Going Clear: Scientology, Hollywood, and the Prison of Belief



SCIENTOLOGY WAS UNDER ATTACK elsewhere in the world as well. Germany, acutely sensitive to the danger of extremist movements, viewed Scientology with particular alarm. In Hamburg, in 1992, the state parliament created a commission to investigate “destructive groups,” a category that included the Church of Satan, Transcendental Meditation, and the Unification Church, but was mainly aimed at Scientology. Scientologists were barred from holding government jobs and forbidden to join Germany’s main political party, the Christian Democratic Union, because they weren’t considered Christians. The youth wing of the party organized boycotts of Cruise’s first Mission: Impossible and Travolta’s movie Phenomenon. The city of Stuttgart canceled a concert by Chick Corea when it was discovered that he was a Scientologist. Seventy percent of Germans favored the idea of banning the organization altogether.

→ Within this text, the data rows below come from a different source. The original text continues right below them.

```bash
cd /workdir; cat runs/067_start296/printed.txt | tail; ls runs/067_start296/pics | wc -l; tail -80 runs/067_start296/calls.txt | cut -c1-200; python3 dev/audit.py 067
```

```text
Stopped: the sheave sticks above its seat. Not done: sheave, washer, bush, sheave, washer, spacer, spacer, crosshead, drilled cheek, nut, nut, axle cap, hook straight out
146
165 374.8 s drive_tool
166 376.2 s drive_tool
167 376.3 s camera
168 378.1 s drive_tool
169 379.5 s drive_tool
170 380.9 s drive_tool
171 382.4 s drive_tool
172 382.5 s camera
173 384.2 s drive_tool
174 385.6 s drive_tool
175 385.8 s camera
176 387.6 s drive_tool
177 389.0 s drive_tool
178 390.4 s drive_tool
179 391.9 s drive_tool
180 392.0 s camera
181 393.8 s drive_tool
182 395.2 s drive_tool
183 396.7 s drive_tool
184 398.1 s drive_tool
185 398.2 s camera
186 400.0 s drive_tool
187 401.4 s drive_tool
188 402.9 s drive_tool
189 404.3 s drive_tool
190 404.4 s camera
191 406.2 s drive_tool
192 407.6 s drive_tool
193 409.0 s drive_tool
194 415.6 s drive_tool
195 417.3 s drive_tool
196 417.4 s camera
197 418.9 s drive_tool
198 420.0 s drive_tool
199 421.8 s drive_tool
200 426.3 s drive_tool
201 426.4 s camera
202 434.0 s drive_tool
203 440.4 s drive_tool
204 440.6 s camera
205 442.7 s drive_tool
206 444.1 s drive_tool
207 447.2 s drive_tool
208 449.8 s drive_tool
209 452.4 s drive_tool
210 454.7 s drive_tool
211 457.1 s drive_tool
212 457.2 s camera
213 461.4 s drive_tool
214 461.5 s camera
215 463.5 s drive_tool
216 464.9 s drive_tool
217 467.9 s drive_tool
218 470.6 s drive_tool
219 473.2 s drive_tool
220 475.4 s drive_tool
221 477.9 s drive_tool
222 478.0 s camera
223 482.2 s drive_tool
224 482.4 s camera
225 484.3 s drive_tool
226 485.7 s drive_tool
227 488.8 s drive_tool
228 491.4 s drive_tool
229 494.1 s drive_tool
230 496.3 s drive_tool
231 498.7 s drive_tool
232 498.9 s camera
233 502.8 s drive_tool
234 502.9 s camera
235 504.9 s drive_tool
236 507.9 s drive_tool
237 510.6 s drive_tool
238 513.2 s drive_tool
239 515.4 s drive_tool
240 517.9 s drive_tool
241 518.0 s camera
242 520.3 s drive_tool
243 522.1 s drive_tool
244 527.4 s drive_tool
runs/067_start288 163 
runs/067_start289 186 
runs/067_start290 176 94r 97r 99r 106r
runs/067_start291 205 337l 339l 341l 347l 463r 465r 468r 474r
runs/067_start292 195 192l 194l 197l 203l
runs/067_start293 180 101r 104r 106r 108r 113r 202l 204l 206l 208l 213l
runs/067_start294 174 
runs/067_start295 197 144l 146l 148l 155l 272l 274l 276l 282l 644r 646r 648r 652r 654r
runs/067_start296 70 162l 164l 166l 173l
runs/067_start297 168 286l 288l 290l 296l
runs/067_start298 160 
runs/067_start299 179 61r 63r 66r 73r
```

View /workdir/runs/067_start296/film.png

The 1990s saw the rise of apocalyptic movements in many different countries. As the millennium drew near, the theme of science fiction and UFOs became especially pronounced and deadly. In October 1994, police in Switzerland, investigating a fire in a farmhouse, discovered a hidden room with eighteen corpses wearing ceremonial garments, arranged like spokes in a wheel. Other bodies were found elsewhere on the farm. Their heads were covered with plastic bags; some had been shot or beaten. The next day, three chalets burned in another Swiss village. Investigators found more than two dozen bodies in the ruins. They had been poisoned. Some of the dead had been lured to the scene and murdered, but most were followers of Joseph Di Mambro, a French jeweler, who had created a new religion, the Order of the Solar Temple. Di Mambro’s chief lieutenant, a charismatic Belgian obstetrician named Luc Journet, preached that after death the members would be picked up by a spaceship and reunited on the star Sirius. Like Hubbard, Journet had been influenced by Aleister Crowley and the Ordo Templi Orientis. A year after these macabre incidents, the burned corpses of sixteen other members of the group were found in Grenoble, France; then, in 1997, five more members of the order burned themselves to death in Quebec, making a total of seventy-four deaths. In contrast to the Branch Davidians or the followers of Jim Jones, who were predominantly lower class, the members of the Solar Temple were affluent, well-educated members of the communities they lived in, with families and regular jobs, and yet they had given themselves over to a mystical science-fiction fantasy that turned them into killers, suicides, or helpless victims.

In March 1995, adherents of a Japanese movement called Aum Shinrikyo (“Supreme Truth”) attacked five subway trains in Tokyo with sarin gas. Twelve commuters died; thousands more might have if the gas had been more highly refined. It was later discovered that this was just one of at least fourteen attacks the group staged in order to set off a chain of events intended to result in an apocalyptic world war. The leader of the group, Shoko Asahara, a blind yoga instructor, combined the tenets of Buddhism with notions drawn from Isaac Asimov’s Foundation Trilogy, which depicts a secretive group of scientists who are preparing to take over the world. Many of Asahara’s followers were indeed scientists and engineers from top Japanese universities who were enchanted by this scheme. They purchased military hardware in the former Soviet Union and sought to acquire nuclear warheads. When that failed, they bought a sheep farm in Western Australia that happened to be atop a rich vein of uranium. They cultivated chemical and biological weapons, such as anthrax, Ebola virus, cyanide, and VX gas. They had used such agents in previous attacks, but failed to create the kind of mass slaughter they hoped would bring on civil war and nuclear Armageddon. Still, Aum exposed the narrow boundary between religious cultism and terror, which would soon become more obvious with the rise of al-Qaeda. A spokesperson for the Church of Scientology in New Zealand explained that the source of Aum Shinrikyo’s crimes was the practice of psychiatry in Japan.